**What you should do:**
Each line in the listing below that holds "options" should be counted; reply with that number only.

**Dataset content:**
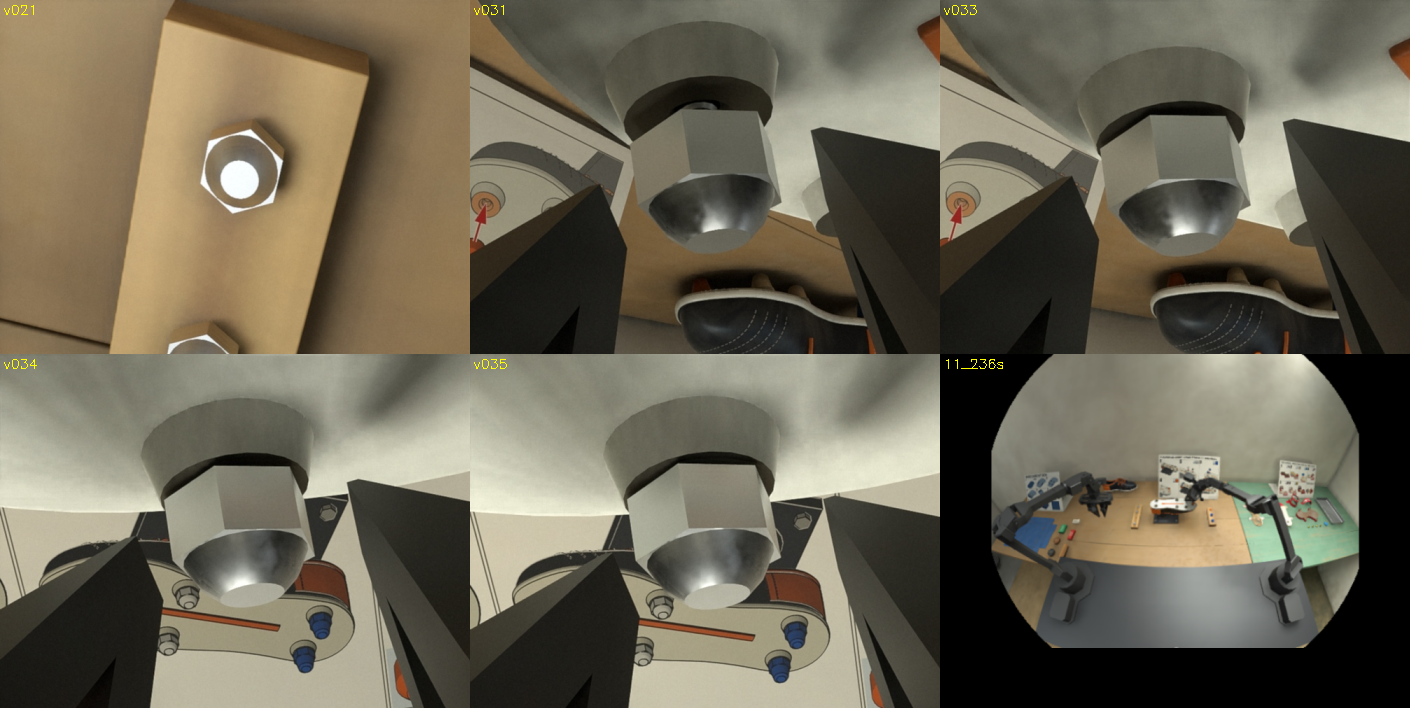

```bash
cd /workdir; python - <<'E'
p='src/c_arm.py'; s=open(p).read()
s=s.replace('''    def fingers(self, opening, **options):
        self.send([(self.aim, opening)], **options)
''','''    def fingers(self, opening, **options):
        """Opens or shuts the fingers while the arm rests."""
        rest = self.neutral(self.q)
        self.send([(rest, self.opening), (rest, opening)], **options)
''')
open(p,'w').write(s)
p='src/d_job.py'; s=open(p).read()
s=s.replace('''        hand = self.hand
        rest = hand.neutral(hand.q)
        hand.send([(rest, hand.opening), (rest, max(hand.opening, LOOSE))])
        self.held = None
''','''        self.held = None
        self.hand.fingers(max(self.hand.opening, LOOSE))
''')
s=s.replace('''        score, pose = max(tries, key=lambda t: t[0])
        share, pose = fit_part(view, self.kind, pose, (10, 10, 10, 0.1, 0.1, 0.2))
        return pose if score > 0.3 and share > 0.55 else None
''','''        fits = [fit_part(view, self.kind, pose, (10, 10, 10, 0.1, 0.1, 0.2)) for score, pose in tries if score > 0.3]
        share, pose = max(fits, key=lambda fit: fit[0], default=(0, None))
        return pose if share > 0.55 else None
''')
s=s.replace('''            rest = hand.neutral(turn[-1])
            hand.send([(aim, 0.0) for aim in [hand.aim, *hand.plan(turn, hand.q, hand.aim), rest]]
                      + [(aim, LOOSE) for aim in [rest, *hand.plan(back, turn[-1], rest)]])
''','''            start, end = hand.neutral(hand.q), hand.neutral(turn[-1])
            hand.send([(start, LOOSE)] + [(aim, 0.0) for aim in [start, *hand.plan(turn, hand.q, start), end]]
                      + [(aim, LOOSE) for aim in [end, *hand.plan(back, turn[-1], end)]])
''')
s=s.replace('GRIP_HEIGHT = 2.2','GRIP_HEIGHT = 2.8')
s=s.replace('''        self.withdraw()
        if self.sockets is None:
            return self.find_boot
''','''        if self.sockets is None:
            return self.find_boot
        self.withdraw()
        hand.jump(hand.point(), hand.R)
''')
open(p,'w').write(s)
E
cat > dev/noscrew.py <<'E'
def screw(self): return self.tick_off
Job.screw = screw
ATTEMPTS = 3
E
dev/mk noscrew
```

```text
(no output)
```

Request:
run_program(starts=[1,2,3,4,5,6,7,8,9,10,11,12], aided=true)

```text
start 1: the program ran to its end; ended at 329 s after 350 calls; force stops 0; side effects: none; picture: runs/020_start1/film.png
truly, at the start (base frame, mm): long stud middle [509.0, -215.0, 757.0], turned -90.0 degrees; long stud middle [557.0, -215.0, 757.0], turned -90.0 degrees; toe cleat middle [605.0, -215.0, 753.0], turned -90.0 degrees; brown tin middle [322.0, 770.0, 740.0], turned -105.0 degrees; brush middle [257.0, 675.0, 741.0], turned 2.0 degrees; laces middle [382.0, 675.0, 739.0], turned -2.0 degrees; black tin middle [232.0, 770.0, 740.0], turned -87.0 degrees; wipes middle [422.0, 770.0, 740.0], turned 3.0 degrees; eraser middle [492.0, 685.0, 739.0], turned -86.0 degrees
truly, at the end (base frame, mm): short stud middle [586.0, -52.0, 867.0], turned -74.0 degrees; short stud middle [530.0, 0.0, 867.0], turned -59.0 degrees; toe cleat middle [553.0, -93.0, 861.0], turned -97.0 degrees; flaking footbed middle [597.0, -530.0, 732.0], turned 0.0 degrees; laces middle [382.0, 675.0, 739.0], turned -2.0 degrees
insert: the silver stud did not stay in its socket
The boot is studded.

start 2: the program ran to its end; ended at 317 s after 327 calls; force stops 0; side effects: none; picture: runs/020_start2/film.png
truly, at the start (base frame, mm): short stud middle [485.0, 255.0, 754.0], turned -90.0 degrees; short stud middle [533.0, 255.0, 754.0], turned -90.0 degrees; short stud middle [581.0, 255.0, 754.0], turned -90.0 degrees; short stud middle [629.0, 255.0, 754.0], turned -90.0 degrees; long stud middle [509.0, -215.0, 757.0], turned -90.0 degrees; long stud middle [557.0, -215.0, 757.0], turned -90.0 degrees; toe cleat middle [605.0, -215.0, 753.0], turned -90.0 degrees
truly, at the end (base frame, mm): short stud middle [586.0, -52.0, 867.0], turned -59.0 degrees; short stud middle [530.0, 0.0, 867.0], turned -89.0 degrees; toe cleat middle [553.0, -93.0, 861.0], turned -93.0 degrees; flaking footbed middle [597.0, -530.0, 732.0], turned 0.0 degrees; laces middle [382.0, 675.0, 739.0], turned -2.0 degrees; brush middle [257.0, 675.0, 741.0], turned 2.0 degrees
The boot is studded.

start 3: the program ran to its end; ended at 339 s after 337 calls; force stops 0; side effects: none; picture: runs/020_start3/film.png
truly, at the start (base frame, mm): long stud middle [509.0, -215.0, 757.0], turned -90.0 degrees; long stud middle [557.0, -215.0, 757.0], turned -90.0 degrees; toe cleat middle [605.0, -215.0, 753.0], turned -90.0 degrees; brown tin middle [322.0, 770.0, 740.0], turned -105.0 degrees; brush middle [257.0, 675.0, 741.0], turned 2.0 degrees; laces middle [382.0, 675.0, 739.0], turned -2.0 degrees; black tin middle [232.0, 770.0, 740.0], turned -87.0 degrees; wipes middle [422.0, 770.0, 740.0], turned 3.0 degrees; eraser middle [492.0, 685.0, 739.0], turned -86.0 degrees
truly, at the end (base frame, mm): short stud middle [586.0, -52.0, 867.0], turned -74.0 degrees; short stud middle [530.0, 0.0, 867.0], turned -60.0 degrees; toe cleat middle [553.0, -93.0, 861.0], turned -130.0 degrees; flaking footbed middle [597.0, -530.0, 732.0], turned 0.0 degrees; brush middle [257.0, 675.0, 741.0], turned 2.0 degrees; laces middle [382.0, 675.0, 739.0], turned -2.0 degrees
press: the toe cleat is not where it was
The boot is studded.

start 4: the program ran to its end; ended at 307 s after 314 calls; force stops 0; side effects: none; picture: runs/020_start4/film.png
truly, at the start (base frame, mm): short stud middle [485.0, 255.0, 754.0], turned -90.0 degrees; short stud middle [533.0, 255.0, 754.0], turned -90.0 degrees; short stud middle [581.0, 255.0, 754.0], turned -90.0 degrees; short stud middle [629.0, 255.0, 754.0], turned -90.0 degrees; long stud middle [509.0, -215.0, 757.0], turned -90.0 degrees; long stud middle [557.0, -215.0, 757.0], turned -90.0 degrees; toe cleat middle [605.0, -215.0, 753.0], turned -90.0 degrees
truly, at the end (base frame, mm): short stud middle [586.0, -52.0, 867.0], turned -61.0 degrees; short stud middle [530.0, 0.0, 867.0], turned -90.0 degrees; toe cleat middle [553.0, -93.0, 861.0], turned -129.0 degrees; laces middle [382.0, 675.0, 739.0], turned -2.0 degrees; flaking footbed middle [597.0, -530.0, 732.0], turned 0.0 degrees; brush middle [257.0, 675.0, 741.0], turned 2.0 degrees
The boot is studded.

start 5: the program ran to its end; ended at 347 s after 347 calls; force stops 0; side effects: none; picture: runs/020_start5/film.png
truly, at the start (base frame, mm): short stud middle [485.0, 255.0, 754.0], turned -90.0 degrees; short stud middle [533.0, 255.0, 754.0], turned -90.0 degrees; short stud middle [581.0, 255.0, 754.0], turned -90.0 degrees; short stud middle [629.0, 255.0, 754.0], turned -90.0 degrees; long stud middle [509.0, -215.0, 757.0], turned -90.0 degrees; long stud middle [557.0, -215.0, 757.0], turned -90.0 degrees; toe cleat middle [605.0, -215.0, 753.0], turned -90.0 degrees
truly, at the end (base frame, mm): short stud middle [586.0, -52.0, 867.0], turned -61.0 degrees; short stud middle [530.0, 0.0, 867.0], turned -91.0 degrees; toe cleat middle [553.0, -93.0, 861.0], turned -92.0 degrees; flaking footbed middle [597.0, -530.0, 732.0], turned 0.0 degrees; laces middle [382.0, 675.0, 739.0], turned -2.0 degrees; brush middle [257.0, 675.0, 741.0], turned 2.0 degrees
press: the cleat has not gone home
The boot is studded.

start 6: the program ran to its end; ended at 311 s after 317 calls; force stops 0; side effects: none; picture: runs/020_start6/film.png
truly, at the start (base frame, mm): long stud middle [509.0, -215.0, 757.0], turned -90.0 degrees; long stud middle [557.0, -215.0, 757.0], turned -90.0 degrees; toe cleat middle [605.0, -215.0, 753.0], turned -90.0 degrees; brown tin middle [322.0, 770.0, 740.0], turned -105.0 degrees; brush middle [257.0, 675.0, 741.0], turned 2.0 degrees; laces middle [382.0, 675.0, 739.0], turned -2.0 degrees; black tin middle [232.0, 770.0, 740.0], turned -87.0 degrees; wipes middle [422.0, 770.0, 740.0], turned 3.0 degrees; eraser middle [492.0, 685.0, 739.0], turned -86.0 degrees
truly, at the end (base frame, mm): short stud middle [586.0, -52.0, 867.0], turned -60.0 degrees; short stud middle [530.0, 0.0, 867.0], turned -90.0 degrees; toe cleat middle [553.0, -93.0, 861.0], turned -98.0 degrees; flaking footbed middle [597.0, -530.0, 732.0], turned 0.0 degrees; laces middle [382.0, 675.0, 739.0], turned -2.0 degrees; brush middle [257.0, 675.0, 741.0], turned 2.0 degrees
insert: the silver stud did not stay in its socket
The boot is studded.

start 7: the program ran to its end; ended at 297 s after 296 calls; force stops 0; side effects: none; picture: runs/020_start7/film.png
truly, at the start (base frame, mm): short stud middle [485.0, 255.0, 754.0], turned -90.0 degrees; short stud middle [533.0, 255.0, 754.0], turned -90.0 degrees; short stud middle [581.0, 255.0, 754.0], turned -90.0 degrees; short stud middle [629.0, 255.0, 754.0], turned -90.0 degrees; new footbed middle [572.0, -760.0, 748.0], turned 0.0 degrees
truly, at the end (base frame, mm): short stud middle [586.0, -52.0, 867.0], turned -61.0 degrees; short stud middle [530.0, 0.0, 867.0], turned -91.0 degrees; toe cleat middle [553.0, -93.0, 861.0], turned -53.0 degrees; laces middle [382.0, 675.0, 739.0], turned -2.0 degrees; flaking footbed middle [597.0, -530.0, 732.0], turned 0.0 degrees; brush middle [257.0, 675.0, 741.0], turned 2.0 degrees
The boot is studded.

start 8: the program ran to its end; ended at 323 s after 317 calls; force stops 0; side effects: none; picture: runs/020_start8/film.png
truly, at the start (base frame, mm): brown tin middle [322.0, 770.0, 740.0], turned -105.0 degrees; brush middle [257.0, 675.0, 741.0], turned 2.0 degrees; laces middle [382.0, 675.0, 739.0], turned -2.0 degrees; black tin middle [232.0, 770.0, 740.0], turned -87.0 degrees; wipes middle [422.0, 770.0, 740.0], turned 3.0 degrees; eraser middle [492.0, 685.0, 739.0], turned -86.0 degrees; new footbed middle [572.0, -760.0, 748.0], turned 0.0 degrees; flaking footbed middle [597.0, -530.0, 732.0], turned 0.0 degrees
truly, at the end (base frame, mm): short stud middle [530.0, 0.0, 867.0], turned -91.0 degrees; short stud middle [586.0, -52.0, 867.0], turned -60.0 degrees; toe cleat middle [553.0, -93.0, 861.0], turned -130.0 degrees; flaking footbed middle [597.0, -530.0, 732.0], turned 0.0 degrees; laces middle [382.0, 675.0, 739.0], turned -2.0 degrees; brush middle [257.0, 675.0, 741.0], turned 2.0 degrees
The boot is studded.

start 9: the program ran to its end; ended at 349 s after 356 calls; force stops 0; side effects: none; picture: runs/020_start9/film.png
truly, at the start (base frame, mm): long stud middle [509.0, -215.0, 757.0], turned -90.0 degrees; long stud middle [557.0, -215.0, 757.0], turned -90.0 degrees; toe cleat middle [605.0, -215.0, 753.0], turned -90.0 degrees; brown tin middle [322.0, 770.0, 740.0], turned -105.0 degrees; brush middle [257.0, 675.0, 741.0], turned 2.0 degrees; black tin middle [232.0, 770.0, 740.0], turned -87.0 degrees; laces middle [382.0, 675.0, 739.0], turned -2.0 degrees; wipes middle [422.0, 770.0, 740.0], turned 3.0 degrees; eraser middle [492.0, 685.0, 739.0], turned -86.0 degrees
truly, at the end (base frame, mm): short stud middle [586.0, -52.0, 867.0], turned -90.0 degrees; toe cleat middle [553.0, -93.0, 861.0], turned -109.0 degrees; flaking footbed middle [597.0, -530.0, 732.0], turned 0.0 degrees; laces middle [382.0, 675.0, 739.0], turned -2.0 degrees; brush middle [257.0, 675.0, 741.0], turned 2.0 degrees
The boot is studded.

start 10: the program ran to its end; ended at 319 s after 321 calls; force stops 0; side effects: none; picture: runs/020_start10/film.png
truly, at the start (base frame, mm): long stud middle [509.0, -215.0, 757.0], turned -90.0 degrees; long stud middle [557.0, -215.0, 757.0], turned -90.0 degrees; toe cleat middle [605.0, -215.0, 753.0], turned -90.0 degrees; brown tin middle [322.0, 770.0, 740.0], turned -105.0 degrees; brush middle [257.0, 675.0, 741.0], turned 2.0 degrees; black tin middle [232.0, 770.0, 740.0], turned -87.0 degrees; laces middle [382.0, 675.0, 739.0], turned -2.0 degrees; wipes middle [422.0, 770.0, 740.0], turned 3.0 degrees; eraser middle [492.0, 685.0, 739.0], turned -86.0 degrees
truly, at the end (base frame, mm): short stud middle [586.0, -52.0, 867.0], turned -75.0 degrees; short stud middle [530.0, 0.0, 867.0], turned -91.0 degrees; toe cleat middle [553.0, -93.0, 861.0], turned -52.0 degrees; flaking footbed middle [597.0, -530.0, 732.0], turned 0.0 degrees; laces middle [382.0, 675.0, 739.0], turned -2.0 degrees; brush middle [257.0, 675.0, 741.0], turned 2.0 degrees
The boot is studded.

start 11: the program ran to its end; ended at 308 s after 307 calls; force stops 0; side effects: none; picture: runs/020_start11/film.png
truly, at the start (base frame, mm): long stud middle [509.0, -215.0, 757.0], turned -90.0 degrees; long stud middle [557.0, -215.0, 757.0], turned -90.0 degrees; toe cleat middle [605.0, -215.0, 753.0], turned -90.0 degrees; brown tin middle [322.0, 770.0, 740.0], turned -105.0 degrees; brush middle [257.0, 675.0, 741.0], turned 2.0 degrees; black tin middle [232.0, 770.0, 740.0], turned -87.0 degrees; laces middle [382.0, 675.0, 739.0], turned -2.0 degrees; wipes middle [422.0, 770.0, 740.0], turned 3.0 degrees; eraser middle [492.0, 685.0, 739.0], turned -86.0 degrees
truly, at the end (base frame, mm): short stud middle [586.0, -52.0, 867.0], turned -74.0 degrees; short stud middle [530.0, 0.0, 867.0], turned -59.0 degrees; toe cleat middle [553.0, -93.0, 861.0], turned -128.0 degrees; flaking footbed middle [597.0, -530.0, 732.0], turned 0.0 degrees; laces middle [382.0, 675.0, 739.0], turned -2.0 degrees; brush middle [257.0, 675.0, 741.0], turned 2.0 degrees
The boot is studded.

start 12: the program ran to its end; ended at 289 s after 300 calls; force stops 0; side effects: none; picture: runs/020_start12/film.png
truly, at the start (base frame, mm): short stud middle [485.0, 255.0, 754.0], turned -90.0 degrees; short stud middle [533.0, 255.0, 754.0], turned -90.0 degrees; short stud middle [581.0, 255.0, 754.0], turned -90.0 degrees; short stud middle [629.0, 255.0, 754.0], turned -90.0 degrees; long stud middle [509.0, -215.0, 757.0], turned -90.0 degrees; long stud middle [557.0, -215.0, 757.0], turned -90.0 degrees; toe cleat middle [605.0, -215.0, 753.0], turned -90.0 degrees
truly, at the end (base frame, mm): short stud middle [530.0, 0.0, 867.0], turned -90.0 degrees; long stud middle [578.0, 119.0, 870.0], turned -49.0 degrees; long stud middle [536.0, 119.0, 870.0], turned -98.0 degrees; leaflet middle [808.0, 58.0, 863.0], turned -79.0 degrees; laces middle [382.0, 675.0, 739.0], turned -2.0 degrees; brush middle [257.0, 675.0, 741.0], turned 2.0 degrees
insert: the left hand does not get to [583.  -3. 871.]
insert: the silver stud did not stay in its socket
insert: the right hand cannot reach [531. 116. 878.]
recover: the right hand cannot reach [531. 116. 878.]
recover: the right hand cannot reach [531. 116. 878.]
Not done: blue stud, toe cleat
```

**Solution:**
4